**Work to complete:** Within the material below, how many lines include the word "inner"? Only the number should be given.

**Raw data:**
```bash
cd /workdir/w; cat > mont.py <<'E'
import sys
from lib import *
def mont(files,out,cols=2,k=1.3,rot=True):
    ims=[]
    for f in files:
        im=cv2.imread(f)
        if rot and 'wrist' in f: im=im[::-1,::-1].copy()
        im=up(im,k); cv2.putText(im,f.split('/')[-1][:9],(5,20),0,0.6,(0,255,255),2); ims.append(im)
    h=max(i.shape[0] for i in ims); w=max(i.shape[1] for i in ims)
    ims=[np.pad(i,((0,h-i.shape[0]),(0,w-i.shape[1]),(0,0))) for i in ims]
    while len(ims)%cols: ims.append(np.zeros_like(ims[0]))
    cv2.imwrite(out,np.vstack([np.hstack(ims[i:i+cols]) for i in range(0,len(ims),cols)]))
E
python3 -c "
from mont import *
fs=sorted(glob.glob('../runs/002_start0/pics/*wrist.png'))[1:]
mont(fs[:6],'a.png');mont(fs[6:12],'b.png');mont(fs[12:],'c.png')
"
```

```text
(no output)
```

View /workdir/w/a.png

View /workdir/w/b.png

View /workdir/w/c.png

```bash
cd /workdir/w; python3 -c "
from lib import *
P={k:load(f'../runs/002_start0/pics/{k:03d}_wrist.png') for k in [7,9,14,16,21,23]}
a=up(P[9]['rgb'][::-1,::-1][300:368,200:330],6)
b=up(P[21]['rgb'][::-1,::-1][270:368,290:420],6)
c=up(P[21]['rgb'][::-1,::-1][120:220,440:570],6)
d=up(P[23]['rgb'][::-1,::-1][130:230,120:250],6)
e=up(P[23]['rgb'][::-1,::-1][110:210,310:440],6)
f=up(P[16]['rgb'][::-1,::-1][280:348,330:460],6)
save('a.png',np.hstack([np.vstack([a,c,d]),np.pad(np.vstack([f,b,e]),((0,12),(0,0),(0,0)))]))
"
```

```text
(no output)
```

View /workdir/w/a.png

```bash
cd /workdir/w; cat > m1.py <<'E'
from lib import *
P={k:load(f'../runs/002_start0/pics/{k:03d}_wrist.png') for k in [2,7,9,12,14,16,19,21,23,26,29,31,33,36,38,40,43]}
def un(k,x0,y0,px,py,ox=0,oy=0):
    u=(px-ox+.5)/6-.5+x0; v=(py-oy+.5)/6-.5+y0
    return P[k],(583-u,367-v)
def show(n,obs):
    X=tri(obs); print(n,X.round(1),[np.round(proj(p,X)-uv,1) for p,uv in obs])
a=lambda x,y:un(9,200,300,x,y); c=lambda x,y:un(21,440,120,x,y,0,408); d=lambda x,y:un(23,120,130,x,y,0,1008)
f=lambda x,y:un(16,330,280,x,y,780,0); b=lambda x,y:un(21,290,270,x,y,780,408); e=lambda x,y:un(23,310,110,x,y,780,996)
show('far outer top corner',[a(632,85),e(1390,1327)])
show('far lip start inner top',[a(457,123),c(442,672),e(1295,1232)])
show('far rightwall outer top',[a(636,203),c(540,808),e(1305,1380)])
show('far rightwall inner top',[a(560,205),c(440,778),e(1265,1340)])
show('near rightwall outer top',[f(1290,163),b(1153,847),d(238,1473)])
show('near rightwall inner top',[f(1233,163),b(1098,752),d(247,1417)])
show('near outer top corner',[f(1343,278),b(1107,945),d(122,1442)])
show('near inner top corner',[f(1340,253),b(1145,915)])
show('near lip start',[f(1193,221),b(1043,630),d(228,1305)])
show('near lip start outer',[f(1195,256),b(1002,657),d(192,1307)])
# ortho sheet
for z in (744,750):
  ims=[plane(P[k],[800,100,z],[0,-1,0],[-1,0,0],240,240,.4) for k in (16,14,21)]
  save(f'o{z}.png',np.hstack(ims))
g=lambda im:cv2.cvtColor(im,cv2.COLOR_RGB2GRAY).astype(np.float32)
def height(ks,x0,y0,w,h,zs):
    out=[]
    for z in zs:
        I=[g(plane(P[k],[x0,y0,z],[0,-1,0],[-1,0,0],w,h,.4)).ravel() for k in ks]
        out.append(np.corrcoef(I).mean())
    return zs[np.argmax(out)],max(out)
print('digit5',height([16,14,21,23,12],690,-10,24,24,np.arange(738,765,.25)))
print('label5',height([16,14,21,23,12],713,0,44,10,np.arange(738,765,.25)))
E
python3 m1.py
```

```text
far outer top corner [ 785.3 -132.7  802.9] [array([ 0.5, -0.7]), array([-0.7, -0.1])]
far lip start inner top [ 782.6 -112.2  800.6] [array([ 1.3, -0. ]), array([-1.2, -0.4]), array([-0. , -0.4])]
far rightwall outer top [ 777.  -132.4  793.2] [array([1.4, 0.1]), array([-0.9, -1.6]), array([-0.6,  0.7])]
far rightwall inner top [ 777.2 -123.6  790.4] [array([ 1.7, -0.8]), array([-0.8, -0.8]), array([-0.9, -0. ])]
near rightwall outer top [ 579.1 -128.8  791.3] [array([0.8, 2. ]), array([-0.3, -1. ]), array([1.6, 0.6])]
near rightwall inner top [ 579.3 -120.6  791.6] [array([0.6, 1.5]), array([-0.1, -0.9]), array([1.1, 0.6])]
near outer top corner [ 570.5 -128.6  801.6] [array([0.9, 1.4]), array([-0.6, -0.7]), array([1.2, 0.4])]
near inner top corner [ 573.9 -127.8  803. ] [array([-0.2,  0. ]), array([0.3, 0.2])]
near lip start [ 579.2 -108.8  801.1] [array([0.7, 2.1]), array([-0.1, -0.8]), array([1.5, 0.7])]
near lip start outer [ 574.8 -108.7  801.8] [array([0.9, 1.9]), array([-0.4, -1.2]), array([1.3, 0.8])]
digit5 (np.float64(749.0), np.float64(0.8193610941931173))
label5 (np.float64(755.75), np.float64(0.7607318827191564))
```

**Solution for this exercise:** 8